China’s Shanling has its new M9 Plus digital music player which goes back to the Asahi Kasei well with a quad of their latest AK4499EX converters, a matching quad of premium TI OPA1612 op-amps and dual AK4191 Delta Sigma modulators for fully balanced operation. Two Japanese KDS oscillators handle clocking. A quick 8-core Snapdragon 665 processor with 8GB RAM handles housekeeping chores while the GUI is based on Android 10 to be instantly familiar to many smartphone owners. The 6-inch 2K LCD screen rocks 2’160×1’080px resolution for “full HD”. Data happiness includes 32/768 PCM, DSD512 and MQA. Headfi happens on 4.4mm balanced or 3.5mm standard. The battery is an 8’350mAh job for a claimed 18 hours of non-balanced playback, 11 in balanced mode. Fast-charging Q3.0 tech speeds up recharges. Bluetooth 5.0 supports aptX/HD and LDAC wireless via Qualcomm’s WCN3980 WiFi transmitter. Data input includes USB-C via an XMOS XU316 transceiver and a microSD slot. Internal music storage is 256GB. The M9 Plus can swing 6V/32Ωbalanced, 4V standard. Weight is 379g, trim black.

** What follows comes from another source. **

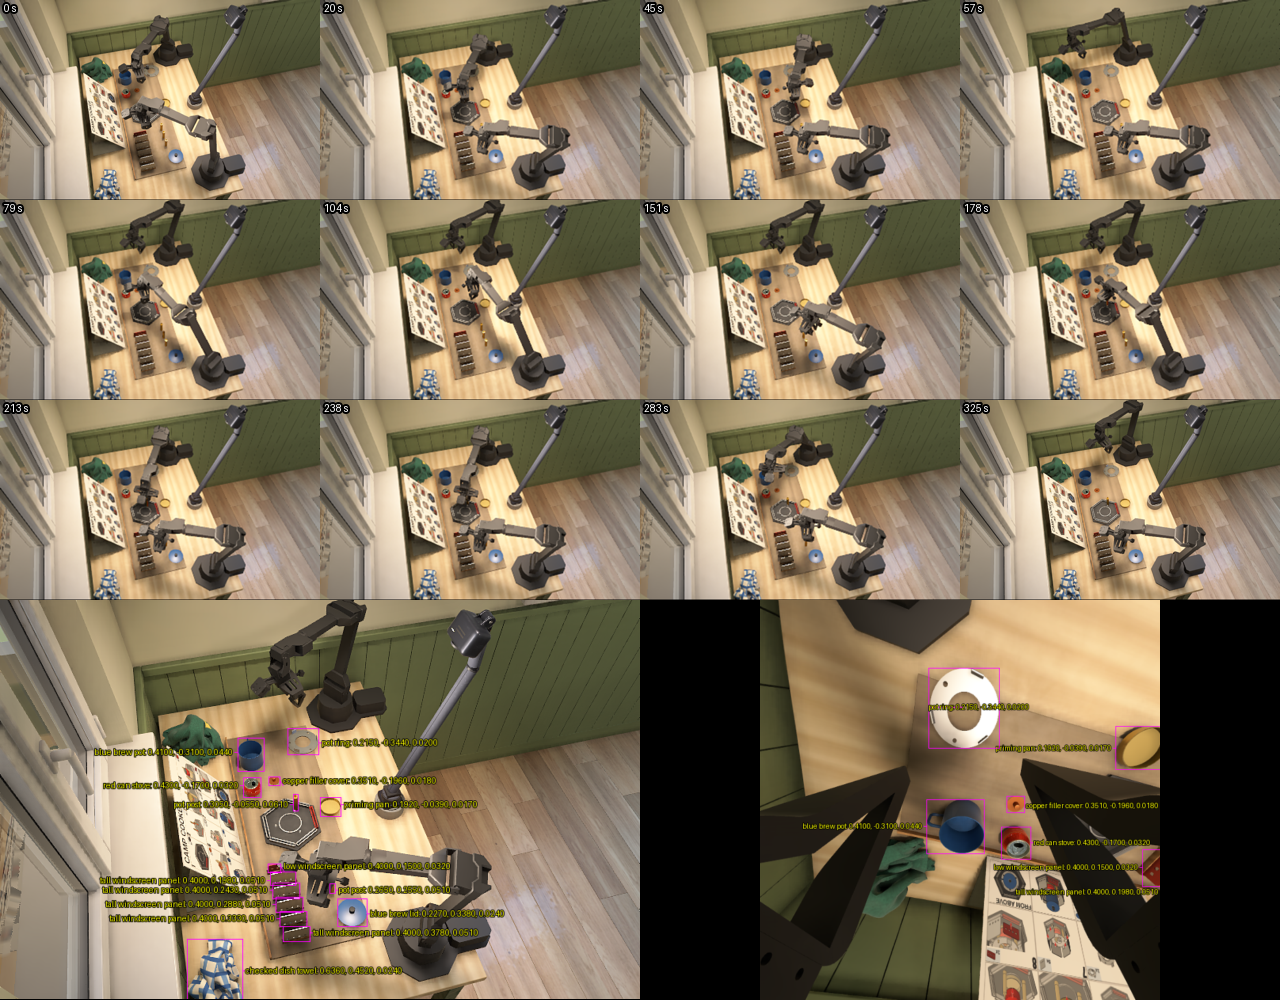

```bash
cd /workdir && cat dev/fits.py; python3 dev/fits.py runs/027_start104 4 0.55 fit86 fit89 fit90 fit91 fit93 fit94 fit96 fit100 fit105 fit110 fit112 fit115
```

One dynamic multi-way speaker room I recommend visiting highly is because their operators pay radical attention to detail. They are Living Voice who this year debut their ‘big one’ in the Auditorium range called R80 [£52K/pr with outboard crossovers]. Previewed at their domestic show in late March, this model bridges their classic OBX and exotic Vox ranges. It scales up the former’s twin 6″ array to dual 8″ mid/woofers flanking a ScanSpeak Ellipticor tweeter. There’s also a large rear port. Ancillaries will be the first public outing of the Grand Prix Audio Monaco V3.0 direct-drive turntable fitted with a Kuzma Safir 9 arm, CAR 50 cartridge and Consolidated Audio Copper Nano Monster Can transformer. For alternate vinyl duty there’ll be a Kuzma XL Air/Safir/CAR 60 combo and most likely a second 4P14 arm. Electronics will comprise an SJS Model 3 Premier phono stage, Model 7 Silver Premier preamp and Model 5 Silver Enhanced 300B power amp. Naturally, all that elite kit will rest on the company’s own G2 equipment supports and power from their signature Pure Music 600Ah battery power-supply system. Yep, that’s correct. Kevin & Lynn Scott always bring their very own power plant from which to juice their entire stack/s. Such a systemic approach paid back handsomely whenever I visited their exhibit in years past. It also helped that Kevin’s tastes in music are more adventurous than typical boy-with-banjo show fare. And no, I don’t believe that this year they’ll bring their majestic Vox Olympians.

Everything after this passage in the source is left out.